The Complexity of Sharing

I went to a panel discussion at the Wellcome Collection in late 2019 that discussed ‘The Trouble with Charity’. One of the topics of conversation was that disabled people are often seen as recipients of charity, a view compounded by campaigns like Children in Need that tugs at heartstrings to encourage donations. We all know these videos – where poor, sad disabled people need your money to get better equipment or more opportunities.

Most of us will have mainly seen disabled people on screen, or in any media coverage, in these kinds of positions – as beneficiaries of benevolence. Being talked for by non-disabled helpers or being grateful for the charity they have received. The panel discussed how much airtime is given to parents of disabled people, rather than disabled people themselves, and how this reinforces a sense that disabled people cannot talk, advocate, for themselves.

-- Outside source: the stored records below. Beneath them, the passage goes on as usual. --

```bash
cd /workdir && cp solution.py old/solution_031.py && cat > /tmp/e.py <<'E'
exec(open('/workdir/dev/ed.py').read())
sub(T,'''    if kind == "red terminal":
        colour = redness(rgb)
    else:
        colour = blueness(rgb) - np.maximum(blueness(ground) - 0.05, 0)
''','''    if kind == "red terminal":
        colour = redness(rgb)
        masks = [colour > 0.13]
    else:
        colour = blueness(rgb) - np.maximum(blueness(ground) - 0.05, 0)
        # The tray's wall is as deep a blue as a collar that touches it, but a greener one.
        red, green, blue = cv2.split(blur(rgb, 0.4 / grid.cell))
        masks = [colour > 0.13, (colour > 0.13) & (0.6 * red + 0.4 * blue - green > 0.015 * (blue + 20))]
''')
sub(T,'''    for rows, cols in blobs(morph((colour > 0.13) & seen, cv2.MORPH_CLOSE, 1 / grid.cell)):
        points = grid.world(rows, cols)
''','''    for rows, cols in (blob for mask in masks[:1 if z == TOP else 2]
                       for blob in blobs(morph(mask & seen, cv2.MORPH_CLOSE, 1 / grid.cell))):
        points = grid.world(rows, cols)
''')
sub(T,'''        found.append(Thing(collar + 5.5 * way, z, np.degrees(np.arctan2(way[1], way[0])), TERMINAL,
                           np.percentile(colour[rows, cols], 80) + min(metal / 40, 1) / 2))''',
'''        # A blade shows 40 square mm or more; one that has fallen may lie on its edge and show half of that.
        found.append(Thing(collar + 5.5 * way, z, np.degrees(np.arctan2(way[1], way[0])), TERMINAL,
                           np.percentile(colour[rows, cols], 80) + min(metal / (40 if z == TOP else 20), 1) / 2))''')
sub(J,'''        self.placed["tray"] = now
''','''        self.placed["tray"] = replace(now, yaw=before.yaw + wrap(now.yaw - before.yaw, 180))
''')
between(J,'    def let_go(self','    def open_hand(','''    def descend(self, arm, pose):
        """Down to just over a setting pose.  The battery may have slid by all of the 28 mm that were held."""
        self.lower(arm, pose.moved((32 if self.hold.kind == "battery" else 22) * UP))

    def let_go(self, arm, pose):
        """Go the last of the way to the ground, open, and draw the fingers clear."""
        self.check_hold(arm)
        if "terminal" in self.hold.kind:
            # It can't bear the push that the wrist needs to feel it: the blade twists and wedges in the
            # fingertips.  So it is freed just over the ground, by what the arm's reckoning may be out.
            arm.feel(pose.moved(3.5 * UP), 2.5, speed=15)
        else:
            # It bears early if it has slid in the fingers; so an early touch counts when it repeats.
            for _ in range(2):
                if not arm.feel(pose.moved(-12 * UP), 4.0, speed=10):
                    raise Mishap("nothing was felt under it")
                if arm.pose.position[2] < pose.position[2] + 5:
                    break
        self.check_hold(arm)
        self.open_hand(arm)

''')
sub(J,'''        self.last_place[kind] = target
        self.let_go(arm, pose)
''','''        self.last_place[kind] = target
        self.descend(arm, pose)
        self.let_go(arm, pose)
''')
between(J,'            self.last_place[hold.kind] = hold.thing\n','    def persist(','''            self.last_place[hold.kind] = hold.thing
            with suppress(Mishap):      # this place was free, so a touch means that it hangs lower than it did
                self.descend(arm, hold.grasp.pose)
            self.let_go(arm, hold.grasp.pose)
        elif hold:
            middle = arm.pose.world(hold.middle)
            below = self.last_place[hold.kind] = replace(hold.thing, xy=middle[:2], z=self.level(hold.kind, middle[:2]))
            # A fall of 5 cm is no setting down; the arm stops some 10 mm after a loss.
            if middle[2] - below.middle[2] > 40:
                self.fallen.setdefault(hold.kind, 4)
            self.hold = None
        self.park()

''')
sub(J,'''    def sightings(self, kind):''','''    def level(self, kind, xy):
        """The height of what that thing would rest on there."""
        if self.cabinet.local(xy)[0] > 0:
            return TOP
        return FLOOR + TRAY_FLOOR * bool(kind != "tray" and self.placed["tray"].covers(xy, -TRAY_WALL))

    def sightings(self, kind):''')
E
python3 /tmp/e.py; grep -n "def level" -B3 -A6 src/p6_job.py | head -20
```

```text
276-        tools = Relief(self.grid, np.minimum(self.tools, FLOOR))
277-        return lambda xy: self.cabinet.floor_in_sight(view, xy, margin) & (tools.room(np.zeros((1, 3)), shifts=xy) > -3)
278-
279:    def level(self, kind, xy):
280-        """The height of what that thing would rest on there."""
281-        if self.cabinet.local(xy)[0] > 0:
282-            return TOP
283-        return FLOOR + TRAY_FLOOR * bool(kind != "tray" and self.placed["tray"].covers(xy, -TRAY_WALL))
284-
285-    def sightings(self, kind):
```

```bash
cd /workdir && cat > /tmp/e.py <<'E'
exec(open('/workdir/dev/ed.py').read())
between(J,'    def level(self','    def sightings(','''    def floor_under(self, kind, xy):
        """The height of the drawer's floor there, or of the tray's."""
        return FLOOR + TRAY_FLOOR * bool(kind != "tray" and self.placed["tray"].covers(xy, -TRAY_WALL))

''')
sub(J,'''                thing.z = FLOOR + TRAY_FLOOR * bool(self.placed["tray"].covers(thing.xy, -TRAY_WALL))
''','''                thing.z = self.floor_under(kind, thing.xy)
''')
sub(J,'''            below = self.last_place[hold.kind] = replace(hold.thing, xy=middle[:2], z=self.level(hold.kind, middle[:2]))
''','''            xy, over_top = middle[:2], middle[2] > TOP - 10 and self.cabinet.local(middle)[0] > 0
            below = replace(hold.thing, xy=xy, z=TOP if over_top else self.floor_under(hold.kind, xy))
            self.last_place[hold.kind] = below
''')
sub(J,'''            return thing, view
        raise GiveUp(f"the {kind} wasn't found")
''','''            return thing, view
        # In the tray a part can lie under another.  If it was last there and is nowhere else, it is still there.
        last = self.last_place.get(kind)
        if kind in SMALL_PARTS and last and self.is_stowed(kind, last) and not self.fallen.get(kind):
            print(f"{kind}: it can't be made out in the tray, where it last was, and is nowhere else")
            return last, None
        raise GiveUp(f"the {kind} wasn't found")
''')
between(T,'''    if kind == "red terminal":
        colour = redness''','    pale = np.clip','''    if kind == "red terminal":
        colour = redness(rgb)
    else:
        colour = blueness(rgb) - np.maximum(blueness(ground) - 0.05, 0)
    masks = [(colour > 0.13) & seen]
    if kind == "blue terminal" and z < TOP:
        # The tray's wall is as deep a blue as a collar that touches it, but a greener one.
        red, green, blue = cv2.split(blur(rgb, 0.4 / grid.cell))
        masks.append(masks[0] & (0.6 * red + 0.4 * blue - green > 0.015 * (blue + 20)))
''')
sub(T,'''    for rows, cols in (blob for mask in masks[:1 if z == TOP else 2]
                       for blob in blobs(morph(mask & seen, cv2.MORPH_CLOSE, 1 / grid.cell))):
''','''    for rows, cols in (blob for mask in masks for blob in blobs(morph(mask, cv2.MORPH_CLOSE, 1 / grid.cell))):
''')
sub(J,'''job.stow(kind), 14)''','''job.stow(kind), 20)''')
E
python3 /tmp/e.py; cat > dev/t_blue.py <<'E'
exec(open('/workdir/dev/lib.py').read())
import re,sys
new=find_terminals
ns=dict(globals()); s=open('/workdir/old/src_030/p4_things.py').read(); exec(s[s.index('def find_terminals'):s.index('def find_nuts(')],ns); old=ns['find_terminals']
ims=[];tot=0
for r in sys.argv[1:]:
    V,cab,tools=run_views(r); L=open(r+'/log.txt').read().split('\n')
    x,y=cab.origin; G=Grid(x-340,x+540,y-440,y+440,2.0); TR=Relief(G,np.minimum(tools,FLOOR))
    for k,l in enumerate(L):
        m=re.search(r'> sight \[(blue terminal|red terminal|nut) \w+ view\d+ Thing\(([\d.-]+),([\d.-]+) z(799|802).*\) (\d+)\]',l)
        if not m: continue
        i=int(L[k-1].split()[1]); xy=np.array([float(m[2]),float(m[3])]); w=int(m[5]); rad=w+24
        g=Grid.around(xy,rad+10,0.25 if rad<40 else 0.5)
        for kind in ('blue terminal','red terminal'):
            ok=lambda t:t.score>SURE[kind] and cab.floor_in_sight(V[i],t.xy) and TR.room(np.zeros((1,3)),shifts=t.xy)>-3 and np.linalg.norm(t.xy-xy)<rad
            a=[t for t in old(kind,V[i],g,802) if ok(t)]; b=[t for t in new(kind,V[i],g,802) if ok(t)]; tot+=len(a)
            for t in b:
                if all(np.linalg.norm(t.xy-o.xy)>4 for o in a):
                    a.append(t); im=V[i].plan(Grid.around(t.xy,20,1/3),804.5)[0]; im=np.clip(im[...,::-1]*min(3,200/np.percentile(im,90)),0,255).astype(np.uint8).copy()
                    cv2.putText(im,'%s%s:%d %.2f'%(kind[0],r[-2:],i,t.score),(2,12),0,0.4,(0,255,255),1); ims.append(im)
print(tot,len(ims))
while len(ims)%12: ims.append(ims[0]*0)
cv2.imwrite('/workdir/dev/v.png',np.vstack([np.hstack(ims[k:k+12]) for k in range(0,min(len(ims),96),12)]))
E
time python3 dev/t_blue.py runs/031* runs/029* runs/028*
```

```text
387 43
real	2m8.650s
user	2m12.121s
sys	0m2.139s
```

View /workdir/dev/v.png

I asked a question to the panel about how parents should approach this issue and the disabled speakers answered thoughtfully but clearly – that parents should not talk for or over disabled people. They shouldn’t take up space in which disabled people could advocate for themselves. 

I feel like my work at the moment is at the heart of this conundrum. I am a non-disabled person who talks about disability, and I could be taking up airtime or attention that would otherwise be occupied by a disabled person. 

But I am also a non-disabled person who unexpectedly became the parent of a disabled child, and the last eleven years of being Ben’s mum have given me a rapid education. Up until his birth I had a probably-typical understanding of disability, which is to say very limited, and I found many aspects intimidating or incomprehensible. Now, I don’t. A lot of my insight has come from being close to and raising Ben, but most has come from listening to disabled people. This took time and I can now see there is an inevitable gap between new parents, who know little about disability, don’t know where to look for information and are worried, and disabled communicators who could help. 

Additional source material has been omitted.